Through that trip and a subsequent one to Rwanda, Marie started
sorting out her priorities about what is truly valuable and what she wanted from life. Encountering first hand the desperate need for health care in the developing world, a dream was planted in her heart to become a nurse, and she is now in her final year of nursing school.

What my teenager learned on mission trips to Tanzania and Rwanda:

1.      It’s not about you. Whether you are digging wells, delivering supplies or advocating for the poor, the purpose of a mission trip is service. You forget bout yourself and your problems when all of your energy is focused on those in need.
2.       You meet the nicest people. A mission trip is a great opportunity for teens to be mentored by caring adults, as well as make like-minded friends.
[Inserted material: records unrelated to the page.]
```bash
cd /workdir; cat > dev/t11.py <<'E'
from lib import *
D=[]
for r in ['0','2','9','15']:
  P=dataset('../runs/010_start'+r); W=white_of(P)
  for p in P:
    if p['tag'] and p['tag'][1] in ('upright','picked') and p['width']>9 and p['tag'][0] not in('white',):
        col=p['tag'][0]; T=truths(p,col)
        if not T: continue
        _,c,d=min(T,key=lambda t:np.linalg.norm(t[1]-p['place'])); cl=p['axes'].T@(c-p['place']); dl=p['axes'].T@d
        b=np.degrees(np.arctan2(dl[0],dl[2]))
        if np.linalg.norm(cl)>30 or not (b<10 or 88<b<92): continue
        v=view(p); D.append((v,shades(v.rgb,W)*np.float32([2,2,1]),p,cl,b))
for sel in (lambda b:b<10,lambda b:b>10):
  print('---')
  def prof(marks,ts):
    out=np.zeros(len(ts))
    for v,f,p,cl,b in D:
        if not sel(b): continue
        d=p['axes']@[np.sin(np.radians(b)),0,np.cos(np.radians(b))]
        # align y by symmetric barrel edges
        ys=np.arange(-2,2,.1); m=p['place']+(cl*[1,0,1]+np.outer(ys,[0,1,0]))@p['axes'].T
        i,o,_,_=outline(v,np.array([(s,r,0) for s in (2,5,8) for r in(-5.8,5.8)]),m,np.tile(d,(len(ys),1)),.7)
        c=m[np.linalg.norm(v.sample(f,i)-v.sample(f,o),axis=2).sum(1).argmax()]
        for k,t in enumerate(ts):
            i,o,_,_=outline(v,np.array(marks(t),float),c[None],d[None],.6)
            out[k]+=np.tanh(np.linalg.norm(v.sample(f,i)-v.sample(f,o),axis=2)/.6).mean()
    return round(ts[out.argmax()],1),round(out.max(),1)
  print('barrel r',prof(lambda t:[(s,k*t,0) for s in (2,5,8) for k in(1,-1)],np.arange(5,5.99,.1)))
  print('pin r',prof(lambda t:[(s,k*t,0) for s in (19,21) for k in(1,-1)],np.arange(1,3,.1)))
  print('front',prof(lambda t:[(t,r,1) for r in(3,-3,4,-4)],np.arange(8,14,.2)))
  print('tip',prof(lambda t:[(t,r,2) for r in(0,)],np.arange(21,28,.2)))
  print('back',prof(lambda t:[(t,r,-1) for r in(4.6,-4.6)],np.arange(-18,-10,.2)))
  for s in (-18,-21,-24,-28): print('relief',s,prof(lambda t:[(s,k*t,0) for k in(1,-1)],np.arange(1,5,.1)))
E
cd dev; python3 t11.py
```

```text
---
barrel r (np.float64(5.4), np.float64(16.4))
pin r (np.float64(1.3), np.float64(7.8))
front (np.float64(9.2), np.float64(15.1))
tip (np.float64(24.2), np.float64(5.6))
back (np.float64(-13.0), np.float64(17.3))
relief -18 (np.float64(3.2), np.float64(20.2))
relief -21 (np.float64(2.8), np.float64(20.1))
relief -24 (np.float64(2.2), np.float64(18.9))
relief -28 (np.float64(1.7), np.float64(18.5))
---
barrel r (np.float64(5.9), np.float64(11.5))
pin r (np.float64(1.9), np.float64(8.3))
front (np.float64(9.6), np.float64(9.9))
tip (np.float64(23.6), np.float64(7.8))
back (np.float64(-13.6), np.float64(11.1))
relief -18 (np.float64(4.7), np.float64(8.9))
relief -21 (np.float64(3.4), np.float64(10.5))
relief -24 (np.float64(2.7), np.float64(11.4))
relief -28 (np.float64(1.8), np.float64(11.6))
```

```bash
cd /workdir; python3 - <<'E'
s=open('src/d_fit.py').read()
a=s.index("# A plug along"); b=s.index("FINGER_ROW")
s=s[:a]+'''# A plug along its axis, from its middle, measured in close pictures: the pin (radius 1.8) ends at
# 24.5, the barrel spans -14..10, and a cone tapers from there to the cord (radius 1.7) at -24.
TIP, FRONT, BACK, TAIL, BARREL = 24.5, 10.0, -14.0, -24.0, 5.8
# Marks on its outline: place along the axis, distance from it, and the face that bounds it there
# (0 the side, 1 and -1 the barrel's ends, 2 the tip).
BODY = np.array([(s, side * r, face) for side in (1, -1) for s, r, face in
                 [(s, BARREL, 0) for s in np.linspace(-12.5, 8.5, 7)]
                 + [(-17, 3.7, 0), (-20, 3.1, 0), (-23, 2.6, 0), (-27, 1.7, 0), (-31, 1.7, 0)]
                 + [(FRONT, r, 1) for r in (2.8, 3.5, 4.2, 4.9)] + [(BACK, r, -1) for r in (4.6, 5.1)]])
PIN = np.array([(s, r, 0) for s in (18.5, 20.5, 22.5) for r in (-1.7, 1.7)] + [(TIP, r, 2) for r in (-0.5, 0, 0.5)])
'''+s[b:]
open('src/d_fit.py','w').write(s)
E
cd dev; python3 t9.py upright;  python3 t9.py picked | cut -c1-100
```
Sometimes you make lifelong friends, and sometimes they are just friends for a season, and either way is okay.
3.        There are good people all over the world.  When you get out of suburbia or ex-urbia or wherever it is you live, you find that, in spite of different languages, clothes, customs and foods, people everywhere have a lot in common. They love to shake hands and exchange names, share a laugh and a cold drink and learn a few words in the other's language.






4.       Complaining is for wimps. Our Rwanda trip leader told us that our motto would be "Suck it up,Buttercup." You don’t like tilapia and cassava? Too bad, that’s what’s for dinner. If you don’t eat it, you will offend the host and you’ll go hungry.  You don’t like going to the bathroom in a squatty potty with no door and a monkey watching you?  Too bad, there’s no other bathroom for fifty miles around. Besides, these kinds of misadventures make great stories.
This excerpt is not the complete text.